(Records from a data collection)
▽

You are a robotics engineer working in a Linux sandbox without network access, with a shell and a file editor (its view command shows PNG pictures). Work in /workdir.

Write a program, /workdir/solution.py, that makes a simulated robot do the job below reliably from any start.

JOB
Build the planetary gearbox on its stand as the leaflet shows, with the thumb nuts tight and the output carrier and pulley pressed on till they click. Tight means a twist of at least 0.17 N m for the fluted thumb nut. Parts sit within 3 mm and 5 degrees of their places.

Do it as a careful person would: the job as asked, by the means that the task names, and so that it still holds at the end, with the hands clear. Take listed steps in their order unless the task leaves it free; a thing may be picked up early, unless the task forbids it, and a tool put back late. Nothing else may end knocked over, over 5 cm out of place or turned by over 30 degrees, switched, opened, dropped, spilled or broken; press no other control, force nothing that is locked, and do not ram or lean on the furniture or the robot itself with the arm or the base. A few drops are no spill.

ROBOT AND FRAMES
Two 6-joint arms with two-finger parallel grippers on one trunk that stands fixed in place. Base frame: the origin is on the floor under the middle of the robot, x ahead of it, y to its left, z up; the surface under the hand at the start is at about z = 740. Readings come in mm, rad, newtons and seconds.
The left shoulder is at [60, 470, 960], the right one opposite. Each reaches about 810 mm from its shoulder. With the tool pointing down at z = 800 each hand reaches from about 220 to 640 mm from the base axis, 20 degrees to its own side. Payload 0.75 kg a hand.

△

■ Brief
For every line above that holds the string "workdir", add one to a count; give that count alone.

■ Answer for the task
2